The average particle size of the conductive particles may be 1.0 um or more, may be 2.0 μm or more, and may be 2.5 μm or more, from the viewpoint of excellent dispersibility and electrical conductivity. The average particle size of the conductive particles may be 50 μm or less, may be 30 μm or less, and may be 20 μm or less, from the viewpoint of excellent dispersibility and electrical conductivity. From these viewpoints, the average particle size of the conductive particles may be 1.0 to 50 μm, may be 2.0 to 30 μm, and may be 2.5 to 20 μm. In the present specification, the particle sizes of arbitrary 300 (pcs) conductive particles are measured by observation using a scanning electron microscope (SEM), and the average value of particle sizes thus obtained is regarded as the average particle size.
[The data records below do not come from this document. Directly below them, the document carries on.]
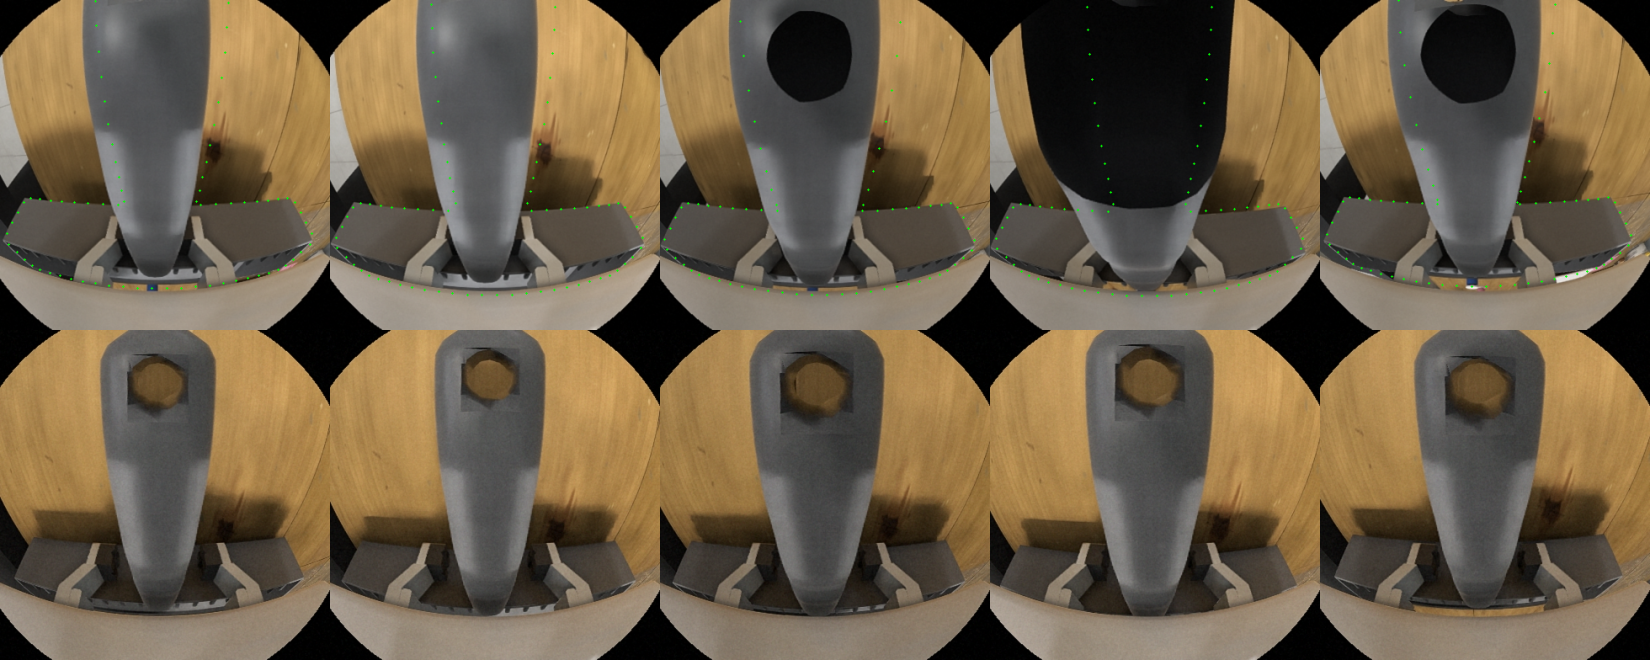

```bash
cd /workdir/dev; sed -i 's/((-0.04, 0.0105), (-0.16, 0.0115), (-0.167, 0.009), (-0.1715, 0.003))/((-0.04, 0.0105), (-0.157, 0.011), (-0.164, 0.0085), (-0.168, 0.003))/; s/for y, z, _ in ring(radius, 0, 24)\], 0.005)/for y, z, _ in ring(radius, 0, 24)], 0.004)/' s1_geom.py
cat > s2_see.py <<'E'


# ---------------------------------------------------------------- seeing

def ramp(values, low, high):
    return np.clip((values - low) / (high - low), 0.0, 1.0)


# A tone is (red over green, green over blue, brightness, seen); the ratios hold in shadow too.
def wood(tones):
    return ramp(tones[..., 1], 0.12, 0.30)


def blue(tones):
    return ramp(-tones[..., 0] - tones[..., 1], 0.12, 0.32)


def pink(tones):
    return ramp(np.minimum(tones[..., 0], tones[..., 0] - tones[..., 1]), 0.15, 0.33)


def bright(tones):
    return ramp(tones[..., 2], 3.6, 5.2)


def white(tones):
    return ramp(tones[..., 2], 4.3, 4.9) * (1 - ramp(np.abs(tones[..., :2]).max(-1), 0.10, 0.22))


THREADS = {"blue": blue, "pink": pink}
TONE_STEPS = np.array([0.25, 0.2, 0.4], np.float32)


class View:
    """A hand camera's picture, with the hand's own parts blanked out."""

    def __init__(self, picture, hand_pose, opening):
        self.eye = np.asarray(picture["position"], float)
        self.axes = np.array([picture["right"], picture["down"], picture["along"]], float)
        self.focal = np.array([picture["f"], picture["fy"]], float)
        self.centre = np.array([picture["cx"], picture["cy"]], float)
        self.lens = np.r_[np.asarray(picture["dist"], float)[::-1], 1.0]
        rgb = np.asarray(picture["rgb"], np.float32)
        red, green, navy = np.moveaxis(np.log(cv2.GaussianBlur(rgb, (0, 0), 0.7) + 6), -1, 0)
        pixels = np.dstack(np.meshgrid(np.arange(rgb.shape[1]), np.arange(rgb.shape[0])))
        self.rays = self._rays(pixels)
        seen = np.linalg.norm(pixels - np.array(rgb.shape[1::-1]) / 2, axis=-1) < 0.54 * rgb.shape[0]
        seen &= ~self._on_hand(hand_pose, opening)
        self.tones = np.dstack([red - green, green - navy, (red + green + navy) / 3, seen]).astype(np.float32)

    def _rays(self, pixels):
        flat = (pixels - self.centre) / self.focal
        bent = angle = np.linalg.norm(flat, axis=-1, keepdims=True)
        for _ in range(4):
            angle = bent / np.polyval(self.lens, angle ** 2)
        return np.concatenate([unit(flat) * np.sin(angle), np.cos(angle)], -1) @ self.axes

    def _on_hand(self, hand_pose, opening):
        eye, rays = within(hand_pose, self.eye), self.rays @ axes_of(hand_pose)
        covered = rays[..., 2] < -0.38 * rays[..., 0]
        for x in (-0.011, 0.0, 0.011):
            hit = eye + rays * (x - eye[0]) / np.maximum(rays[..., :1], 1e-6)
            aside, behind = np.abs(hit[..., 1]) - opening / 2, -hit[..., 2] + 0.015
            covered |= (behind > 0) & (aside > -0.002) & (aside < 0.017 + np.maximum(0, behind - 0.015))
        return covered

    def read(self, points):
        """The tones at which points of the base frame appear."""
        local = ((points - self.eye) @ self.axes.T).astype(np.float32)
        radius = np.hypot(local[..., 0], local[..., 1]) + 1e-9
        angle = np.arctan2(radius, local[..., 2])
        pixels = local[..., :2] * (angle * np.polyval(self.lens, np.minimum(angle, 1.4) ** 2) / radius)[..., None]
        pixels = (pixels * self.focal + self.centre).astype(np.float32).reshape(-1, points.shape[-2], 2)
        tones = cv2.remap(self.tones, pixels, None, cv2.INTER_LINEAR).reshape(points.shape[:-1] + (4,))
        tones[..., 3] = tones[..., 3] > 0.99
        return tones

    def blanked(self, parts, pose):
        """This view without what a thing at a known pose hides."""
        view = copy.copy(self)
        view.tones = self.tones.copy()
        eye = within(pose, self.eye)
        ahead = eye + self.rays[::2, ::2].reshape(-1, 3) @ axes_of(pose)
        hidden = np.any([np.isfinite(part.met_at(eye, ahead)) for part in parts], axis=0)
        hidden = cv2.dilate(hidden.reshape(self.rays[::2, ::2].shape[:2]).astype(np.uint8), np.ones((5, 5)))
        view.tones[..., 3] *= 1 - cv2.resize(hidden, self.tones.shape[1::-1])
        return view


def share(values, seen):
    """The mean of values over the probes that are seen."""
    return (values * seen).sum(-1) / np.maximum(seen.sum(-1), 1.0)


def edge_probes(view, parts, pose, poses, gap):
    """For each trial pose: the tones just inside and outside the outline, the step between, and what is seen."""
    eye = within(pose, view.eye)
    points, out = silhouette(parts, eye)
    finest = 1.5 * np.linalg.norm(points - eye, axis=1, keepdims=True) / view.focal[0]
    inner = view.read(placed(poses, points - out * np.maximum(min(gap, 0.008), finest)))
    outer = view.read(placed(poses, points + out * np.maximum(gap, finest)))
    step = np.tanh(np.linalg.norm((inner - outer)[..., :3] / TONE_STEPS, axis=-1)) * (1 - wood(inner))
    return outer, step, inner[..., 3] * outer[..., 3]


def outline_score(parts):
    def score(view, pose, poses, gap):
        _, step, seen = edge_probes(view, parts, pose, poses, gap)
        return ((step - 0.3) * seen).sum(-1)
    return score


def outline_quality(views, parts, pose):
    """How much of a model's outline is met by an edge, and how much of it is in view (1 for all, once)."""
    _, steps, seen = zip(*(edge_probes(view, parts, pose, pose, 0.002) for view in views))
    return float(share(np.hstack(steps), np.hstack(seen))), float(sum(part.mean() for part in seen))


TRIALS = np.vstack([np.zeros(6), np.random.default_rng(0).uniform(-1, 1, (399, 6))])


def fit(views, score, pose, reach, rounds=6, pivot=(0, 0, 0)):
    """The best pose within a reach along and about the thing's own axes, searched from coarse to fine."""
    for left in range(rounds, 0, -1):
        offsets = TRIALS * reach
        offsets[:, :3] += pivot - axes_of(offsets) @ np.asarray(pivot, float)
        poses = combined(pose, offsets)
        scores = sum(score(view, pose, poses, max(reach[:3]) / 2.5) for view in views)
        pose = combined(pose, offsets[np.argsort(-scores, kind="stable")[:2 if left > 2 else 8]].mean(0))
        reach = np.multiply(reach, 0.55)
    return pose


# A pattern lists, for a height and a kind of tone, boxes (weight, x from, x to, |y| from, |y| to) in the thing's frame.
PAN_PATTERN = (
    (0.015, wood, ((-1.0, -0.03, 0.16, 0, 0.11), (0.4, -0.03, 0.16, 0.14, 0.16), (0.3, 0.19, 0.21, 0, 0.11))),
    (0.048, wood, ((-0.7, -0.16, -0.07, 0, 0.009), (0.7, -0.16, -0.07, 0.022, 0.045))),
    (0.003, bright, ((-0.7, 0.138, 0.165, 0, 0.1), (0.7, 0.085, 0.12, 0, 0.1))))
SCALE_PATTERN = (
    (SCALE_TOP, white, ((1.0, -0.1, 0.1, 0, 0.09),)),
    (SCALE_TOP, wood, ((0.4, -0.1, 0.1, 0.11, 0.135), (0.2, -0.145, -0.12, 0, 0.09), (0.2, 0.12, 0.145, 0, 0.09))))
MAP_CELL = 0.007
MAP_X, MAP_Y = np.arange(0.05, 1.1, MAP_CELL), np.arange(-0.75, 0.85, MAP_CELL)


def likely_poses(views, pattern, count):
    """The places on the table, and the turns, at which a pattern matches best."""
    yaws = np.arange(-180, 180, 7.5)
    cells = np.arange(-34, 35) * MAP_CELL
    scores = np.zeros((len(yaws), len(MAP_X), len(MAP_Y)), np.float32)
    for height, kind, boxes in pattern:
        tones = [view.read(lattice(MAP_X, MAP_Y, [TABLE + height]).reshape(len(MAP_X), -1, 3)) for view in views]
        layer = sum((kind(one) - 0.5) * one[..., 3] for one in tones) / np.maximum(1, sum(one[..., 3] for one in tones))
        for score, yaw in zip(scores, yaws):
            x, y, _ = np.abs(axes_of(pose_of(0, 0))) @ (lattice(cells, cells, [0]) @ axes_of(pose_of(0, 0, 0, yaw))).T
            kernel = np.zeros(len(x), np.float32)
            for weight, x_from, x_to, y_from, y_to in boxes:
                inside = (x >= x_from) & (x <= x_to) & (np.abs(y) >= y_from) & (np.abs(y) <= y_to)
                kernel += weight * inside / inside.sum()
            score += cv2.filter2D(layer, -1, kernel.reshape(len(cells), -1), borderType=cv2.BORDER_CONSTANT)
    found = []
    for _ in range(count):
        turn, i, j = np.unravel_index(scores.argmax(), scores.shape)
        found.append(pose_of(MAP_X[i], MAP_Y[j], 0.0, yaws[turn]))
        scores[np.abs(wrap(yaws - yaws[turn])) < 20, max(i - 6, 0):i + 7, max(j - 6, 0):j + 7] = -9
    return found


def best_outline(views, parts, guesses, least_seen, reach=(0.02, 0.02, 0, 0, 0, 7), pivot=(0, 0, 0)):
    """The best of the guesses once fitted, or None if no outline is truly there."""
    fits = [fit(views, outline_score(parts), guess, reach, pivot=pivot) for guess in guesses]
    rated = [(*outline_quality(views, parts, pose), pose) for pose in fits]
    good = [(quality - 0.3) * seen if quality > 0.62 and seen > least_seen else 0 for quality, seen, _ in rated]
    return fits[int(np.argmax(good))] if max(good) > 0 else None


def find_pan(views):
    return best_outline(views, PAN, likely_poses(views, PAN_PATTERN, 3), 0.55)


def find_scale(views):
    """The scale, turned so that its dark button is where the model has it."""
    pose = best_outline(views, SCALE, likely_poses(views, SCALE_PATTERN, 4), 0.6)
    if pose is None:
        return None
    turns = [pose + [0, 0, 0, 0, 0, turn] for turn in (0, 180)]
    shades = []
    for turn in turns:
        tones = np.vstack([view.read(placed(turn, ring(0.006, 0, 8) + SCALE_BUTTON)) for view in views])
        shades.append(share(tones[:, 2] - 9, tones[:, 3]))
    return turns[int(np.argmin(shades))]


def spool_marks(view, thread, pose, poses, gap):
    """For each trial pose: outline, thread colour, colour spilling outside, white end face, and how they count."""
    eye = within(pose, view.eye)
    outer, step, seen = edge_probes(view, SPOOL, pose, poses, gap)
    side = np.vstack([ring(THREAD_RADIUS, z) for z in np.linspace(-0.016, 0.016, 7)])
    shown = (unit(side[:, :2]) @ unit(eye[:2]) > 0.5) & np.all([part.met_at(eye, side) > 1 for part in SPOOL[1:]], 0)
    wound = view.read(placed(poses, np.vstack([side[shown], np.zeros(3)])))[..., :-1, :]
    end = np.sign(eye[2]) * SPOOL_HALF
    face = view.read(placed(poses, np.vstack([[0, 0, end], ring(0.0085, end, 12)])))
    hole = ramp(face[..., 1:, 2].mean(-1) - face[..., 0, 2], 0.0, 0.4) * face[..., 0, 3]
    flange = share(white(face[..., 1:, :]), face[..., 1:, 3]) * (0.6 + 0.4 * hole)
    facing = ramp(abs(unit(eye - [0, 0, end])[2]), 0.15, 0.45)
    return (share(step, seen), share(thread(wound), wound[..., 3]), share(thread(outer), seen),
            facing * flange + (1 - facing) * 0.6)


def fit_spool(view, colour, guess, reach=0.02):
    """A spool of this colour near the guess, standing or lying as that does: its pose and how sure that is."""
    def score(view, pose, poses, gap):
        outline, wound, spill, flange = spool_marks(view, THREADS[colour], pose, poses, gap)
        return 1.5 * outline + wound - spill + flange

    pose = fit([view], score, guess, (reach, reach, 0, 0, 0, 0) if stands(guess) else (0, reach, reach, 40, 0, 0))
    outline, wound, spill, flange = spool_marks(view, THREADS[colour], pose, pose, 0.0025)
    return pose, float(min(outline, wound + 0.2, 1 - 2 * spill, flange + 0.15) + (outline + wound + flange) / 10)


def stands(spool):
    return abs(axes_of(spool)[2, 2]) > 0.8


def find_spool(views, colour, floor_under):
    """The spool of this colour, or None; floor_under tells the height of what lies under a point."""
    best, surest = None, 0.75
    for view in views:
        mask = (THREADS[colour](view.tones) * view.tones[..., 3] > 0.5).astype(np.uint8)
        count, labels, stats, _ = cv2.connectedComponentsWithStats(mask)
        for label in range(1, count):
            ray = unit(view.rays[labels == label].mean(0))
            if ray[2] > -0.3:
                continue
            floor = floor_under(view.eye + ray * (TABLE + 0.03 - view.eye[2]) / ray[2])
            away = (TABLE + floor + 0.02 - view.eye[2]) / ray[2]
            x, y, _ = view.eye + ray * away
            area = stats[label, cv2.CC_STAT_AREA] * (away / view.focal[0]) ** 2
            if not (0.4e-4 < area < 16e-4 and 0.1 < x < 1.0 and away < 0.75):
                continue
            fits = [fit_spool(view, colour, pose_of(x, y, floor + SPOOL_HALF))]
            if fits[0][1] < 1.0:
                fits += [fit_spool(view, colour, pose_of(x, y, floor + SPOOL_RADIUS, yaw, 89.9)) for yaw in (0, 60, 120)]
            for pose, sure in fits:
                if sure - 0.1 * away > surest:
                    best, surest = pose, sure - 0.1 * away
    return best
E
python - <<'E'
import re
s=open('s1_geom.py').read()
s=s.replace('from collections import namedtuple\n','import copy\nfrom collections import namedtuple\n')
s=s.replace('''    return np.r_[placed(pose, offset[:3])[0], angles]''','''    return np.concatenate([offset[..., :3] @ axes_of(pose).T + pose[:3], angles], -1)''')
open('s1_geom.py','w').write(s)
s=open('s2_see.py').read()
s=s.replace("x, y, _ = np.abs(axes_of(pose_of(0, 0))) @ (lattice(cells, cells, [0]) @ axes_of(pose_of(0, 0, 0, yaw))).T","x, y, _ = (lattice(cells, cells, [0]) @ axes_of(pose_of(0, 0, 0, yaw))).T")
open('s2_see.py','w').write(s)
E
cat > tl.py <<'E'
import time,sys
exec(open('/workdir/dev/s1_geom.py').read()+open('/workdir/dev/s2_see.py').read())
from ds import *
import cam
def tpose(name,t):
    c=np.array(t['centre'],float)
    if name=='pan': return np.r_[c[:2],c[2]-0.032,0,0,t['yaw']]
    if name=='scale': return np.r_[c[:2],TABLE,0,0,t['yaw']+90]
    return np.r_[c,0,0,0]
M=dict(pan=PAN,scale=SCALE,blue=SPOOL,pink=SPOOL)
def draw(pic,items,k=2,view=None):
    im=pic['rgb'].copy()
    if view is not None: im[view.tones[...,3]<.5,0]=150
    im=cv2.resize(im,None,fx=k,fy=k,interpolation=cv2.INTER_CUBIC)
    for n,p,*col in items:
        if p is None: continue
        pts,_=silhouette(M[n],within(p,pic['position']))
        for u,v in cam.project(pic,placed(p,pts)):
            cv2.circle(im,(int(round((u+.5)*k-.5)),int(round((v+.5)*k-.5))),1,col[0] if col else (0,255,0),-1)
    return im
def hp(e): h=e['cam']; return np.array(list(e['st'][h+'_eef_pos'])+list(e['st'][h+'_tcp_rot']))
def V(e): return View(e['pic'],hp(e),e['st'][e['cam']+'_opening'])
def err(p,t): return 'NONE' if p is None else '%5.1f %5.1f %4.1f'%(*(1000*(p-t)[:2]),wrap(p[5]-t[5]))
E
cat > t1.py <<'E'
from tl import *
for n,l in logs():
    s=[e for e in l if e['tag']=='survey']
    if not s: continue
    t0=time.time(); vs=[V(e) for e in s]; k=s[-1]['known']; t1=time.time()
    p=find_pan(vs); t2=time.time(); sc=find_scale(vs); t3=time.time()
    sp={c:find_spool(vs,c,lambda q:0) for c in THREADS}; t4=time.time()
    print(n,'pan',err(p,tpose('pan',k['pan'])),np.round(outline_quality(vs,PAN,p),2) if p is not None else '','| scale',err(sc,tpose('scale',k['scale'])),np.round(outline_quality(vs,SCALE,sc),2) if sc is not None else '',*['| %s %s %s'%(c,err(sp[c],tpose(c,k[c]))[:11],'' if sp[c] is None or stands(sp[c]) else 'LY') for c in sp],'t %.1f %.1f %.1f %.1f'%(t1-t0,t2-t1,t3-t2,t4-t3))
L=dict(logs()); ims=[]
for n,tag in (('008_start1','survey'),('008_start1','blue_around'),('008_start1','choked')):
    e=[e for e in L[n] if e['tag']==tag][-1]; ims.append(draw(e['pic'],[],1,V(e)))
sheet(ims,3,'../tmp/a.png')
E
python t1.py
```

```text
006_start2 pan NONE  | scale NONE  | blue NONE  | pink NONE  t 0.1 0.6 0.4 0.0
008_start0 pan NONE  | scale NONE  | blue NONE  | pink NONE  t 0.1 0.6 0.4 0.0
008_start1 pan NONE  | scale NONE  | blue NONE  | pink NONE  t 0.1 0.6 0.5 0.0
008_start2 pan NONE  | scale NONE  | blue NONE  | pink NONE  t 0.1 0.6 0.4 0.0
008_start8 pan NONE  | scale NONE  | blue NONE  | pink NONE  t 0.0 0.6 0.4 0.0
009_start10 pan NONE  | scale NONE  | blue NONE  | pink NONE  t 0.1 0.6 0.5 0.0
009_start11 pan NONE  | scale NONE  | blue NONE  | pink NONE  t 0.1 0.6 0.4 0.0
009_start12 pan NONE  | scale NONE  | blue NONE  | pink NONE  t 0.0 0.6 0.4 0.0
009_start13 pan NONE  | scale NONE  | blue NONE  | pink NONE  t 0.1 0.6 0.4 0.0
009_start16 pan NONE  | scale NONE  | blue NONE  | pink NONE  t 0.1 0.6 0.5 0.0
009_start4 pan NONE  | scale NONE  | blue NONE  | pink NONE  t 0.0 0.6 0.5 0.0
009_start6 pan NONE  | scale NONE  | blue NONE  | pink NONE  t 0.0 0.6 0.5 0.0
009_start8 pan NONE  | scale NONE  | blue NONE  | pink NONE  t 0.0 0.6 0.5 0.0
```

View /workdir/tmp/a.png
The conductive particles may have high dispersibility in the filmy adhesive. For example, when a state where adjacent particles are not in contact with each other is kept, stable connection characteristics can be obtained. Furthermore, when the distance between the particles is equal, there is a tendency that the connection between the upper and lower electrode portions are more stable. Further, the conductive particles may be in a state of being aligned in a plane direction.
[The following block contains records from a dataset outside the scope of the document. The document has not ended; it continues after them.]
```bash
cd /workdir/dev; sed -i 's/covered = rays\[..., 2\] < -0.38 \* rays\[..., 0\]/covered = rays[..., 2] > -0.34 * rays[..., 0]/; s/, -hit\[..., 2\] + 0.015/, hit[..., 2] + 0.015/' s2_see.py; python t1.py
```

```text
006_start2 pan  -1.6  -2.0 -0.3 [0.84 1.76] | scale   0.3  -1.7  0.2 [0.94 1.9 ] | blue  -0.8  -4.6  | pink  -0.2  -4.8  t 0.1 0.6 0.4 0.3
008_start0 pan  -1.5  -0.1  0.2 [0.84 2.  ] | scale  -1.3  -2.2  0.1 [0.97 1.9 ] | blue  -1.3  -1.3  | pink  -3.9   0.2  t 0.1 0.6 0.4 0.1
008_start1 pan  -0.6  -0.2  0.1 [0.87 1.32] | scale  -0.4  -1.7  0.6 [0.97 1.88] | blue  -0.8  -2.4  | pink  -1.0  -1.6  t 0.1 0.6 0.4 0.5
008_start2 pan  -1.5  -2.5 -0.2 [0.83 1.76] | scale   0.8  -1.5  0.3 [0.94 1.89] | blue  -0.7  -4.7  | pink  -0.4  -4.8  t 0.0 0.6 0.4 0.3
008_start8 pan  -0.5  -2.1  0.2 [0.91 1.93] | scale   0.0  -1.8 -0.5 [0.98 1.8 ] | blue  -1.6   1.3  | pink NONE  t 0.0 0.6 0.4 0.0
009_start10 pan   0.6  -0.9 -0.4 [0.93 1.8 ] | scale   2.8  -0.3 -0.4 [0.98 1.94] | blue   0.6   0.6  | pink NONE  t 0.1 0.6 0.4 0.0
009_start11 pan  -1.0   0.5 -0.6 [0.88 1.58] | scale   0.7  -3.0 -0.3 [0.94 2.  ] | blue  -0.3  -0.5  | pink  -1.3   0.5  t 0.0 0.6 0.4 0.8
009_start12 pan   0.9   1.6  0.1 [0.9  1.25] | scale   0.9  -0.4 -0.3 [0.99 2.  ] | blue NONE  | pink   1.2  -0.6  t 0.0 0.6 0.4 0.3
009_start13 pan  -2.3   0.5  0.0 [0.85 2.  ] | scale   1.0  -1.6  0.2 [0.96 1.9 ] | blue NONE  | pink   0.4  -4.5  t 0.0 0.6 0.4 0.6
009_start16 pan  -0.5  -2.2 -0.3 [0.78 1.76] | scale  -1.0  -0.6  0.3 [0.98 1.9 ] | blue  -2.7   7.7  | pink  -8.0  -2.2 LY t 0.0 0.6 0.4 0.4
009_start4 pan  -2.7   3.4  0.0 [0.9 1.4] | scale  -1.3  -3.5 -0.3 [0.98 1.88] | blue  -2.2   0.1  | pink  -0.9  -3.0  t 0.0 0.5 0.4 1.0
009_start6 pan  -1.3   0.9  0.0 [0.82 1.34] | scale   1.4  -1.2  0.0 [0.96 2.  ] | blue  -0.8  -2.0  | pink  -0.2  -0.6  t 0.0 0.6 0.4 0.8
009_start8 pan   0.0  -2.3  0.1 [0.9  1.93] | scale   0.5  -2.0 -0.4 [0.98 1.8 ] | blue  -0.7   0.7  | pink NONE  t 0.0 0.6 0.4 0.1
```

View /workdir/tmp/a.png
The particle density of the conductive particles in the filmy adhesive may be 10 particles/mm2 or more, 100 particles/mm2 or more, 1000 particles/mm2 or more, or 5000 particles/mm2 or more, from the viewpoint of obtaining stable connection characteristics. The particle density of the conductive particles in the filmy adhesive may be 100000 particles/mm2 or less, 70000 particles/mm2 or less, 50000 particles/mm2 or less, or 30000 particles/mm2 or less, from the viewpoint of improving insulating properties between adjacent electrode portions or wirings.
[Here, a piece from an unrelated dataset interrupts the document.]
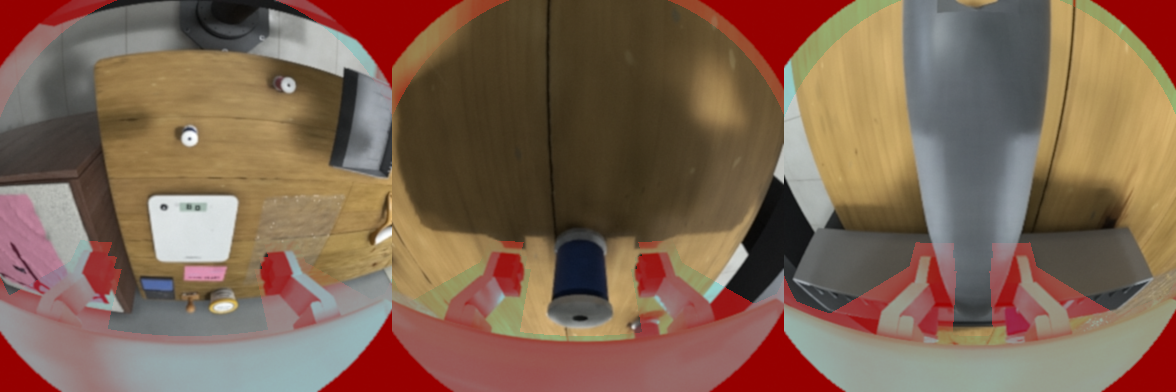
The content of the conductive particles in the filmy adhesive may be 0 to 90 parts by mass, may be 1 to 85 parts by mass, and may be 2 to 80 parts by mass, with respect to 100 parts by mass of the curable adhesive composition.
The thickness of the filmy adhesive may be 1 to 200 μm, may be 3 to 150 μm, and may be 5 to 100 μm.
According to the filmy adhesive of the present embodiment, the wiring members can be connected to each other in a short time, at low energy cost, and with a low environmental load, for example, by a step of laminating and pressing the first wiring member, the filmy adhesive, and the second wiring member, or the like, and further, the curable adhesive composition satisfies all the above-described conditions (A) and (B) so that connectivity or the like of a multilayered wiring board under high-temperature and high-humidity conditions can be sufficiently ensured. Furthermore, in the production of a multilayered wiring board, the above-described step is included one or more times, so that the production process can be simplified.
The filmy adhesive of the present embodiment can be produced by the following method. Specifically, first, a component constituting the curable adhesive composition and conductive particles are added into a solvent (organic solvent) and dissolved or dispersed by stirring/mixing, kneading, and the like to prepare a varnish composition (varnish-like curable adhesive composition). Thereafter, a varnish composition is applied onto a release-treated substrate (such as a carrier film or a release film) by using a knife coater, a roll coater, an applicator, a comma coater, a die coater, or the like, and heated to volatilize the solvent, so that a filmy adhesive can be formed on the substrate.
As the solvent used for preparing the varnish composition, a solvent having a property capable of uniformly dissolving or dispersing each component may be used. Examples of such a solvent include toluene, acetone, methyl ethyl ketone, methyl isobutyl ketone, ethyl acetate, propyl acetate, butyl acetate, and cyclohexanone. These solvents can be used singly or in combinations of two or more kinds thereof. In preparation of the varnish composition, stirring/mixing and kneading can be performed, for example, by using a stirrer, a mortar machine, a triple roll mill, a ball mill, a bead mill, or a homo-disper.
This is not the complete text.